Note: losses from rental properties are already included in assessable income for CSHC. From 1 July 2009, the adjustable taxable income test will also include losses from financial investments.”
Legislation has already passed to include reportable superannuation contributions, which means that salary sacrificed and tax-deductible contributions count towards the income test from July 2009.
I am drawing an account-based pension from my SMSF. I am turning 65 in September 2010. Will I need to draw a minimum of 2% or 2.5% for the 2010/11 year? Or, in other words, what is the determining age, the one at the start of the taxation year, or the age attained in the course of the taxation year? Thanks for your reply.
Hi Peter – I have answered your question here: http://www.superguide.com.au/diy-superannuation/minimum-pension-payment-date-determine-age-payment-calculation
Regards
Trish
This is great news! Thank you for having highlighted this issue and having contributed to bringing about this most welcome extension of this relief measure!
Posted on Hot Copper today
What is going on?
Hi Dino3
I was talking to the ATO Superannuation area (Ph 131020) at about 9.00AM this morning
The young lady I spoke to seemed somewhat unsure of herself but said she had seen circulars around her department which indicated the 50% reduction had been extended to the 2010/11 year but when I asked her where I could find it on the ATO website she referred me to the following
“The government has announced changes that, if agreed to by parliament, will extend the reduction in the minimum payment amounts until 2010-11. We will publish updated guidance if these announced changes become law.”
When I pointed out that wording was not definite enough for me she put me onto Superannuation specialist(Michael)
who confirmed that the extension has not as yet become law
He commented that the government is now in caretaker mode and depending on who wins the election it may never become law
I would be very interested to know the source of the email you received confirming that it has become law
Vince
Hi Vince
Many thanks for your comment. The source of the announcement is a Government media release and the changes necessary will be to the Regulations rather than the Act. Even so, the Regulations still have to be tabled in Parliament (they don’t have to be voted upon, just that no one objects within, I think, 14 days of tabling the regulations) which will now have to wait until after the election.
If you read the article in full, you will see that I outline that the regulations have to be amended before the extension takes effect, and that I quote from the Government’s 30 June 2010 media release.
The Government indicated that this amendment would be made as soon as possible into this financial year, so it was safe to assume those Regulations would have been made by now (if the election had not been announced).
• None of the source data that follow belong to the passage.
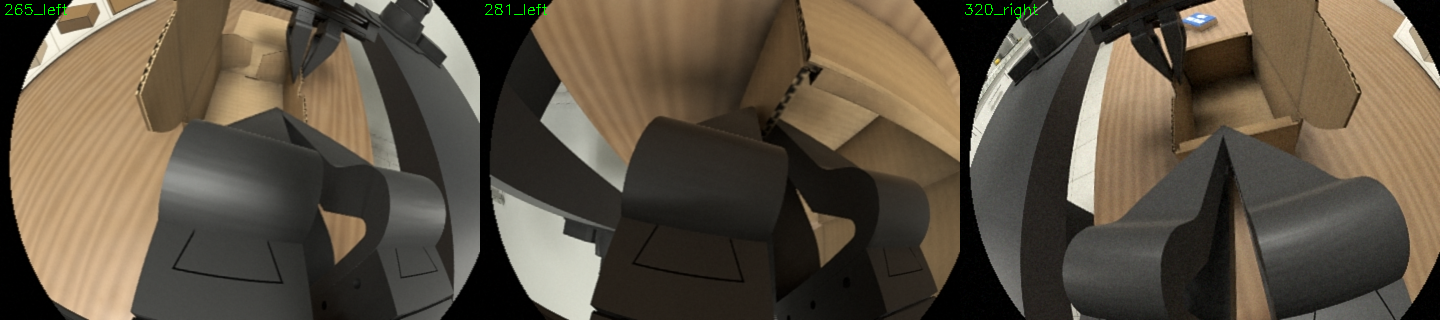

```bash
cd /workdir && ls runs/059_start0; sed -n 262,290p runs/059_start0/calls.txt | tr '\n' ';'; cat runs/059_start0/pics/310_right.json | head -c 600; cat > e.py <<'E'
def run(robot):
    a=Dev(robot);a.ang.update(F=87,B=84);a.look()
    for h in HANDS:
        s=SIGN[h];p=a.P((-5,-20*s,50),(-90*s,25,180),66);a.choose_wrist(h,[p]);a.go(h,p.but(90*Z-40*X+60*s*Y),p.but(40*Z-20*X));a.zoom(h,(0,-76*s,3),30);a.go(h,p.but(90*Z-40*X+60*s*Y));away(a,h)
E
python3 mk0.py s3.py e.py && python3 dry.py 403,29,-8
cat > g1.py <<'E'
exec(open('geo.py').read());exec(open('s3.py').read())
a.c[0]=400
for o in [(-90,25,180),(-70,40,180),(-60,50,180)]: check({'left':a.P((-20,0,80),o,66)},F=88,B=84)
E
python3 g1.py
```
I doubt that the Coalition would renege on this promise, but I will include a note at the top of the article that the regulations have not yet been amended due to the election announcement.
Even so, I stand by the accuracy of the article as announced by the Government, and outlined in the body of the article.
Regards
Trish
Hi Vince
The regulations have now been amended giving effect to the extension of the pension paymenr relief. For more information refer to http://www.austlii.edu.au/au/legis/cth/consol_reg/sir1994582/sch7.html
Regards
Trish
Thanks very much for this definitive information – it is REALLY useful, and not available anywhere else that I could find. Greatly appreciate the information you provide.